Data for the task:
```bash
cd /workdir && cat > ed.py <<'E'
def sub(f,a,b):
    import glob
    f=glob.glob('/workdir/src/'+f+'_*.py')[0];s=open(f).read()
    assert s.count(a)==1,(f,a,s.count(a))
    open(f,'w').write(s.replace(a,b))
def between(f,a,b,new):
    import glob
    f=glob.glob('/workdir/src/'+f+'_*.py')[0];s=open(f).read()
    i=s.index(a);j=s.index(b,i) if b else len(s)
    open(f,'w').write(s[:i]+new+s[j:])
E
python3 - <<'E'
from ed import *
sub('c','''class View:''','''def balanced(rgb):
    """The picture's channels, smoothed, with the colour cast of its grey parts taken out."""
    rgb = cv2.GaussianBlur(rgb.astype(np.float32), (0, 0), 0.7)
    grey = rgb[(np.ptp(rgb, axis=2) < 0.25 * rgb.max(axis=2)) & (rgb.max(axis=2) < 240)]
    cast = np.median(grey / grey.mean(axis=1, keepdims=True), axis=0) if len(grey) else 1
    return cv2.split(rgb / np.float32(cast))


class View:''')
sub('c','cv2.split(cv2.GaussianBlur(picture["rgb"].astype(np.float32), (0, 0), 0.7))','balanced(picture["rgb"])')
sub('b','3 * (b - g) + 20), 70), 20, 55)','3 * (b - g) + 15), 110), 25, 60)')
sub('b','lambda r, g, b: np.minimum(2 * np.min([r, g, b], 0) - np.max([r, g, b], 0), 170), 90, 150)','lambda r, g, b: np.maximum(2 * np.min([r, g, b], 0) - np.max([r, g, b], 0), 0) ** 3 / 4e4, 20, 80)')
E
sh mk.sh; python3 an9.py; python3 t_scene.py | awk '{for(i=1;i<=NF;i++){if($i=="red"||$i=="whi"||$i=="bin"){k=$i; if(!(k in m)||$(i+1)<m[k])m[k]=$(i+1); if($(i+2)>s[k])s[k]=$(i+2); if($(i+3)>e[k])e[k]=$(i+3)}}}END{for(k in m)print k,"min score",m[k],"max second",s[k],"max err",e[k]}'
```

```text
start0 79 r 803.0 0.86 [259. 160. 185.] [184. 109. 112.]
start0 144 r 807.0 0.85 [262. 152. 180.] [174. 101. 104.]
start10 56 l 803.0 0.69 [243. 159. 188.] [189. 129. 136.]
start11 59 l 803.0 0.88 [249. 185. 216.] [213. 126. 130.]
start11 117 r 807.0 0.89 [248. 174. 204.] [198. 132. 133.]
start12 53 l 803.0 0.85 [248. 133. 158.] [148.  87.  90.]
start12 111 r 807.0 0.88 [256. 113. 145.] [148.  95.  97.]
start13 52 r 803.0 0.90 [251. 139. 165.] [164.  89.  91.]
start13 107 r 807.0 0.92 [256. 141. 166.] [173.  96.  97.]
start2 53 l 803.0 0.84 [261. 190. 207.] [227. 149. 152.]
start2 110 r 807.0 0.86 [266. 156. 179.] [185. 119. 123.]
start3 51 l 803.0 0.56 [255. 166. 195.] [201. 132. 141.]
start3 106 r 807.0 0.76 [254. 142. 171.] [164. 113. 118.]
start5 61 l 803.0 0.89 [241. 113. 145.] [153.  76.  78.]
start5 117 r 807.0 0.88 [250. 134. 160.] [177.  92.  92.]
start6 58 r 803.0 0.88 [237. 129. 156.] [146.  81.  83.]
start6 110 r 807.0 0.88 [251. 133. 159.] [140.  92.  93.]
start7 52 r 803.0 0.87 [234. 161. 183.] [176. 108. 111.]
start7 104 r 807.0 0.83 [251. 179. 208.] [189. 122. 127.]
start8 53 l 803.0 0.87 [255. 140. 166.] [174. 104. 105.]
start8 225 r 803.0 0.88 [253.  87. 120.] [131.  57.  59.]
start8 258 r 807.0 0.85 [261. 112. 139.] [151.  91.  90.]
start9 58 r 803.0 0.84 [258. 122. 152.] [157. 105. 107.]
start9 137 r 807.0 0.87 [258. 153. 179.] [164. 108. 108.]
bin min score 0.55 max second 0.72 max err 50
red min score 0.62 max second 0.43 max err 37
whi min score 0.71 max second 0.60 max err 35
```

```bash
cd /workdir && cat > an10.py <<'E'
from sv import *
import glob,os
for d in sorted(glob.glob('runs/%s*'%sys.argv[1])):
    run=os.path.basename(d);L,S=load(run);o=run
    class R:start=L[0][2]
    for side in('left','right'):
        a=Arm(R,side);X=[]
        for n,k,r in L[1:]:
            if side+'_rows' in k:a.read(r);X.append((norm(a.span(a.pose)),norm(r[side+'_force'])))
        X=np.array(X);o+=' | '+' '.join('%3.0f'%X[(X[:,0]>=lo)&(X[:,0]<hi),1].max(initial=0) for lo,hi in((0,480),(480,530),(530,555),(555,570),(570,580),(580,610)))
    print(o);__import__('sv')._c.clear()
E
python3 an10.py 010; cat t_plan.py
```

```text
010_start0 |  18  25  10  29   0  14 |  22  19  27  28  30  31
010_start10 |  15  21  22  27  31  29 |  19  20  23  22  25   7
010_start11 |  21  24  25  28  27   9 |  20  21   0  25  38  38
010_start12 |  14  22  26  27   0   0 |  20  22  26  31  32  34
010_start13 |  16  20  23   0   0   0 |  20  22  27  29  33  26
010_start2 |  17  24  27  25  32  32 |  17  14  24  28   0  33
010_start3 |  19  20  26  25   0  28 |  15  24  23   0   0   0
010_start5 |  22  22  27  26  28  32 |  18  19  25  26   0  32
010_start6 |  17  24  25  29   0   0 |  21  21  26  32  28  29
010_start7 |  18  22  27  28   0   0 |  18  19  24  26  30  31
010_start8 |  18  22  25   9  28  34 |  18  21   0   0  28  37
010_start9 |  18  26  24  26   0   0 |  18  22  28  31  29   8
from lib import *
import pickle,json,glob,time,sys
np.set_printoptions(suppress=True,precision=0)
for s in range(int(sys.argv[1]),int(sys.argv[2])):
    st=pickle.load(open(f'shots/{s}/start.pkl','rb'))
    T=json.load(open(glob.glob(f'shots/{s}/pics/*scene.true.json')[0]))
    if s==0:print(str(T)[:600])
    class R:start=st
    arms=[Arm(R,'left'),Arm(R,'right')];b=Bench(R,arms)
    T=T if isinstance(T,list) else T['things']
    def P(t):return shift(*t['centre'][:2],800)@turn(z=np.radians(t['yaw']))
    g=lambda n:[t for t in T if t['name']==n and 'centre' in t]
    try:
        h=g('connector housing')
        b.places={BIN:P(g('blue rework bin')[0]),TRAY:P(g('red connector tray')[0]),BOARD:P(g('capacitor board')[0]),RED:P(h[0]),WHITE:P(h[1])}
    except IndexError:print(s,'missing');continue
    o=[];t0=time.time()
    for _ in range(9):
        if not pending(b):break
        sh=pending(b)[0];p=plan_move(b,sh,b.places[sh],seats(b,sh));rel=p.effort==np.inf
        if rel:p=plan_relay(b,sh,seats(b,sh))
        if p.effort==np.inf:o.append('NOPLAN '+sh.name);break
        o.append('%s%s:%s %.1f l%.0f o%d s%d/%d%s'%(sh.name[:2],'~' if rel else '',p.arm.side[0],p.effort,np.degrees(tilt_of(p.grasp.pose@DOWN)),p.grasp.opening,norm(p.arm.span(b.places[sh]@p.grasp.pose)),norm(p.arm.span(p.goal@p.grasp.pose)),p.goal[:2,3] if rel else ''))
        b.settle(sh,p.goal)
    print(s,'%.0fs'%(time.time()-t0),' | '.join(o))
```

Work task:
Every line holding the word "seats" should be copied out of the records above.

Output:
        sh=pending(b)[0];p=plan_move(b,sh,b.places[sh],seats(b,sh));rel=p.effort==np.inf
        if rel:p=plan_relay(b,sh,seats(b,sh))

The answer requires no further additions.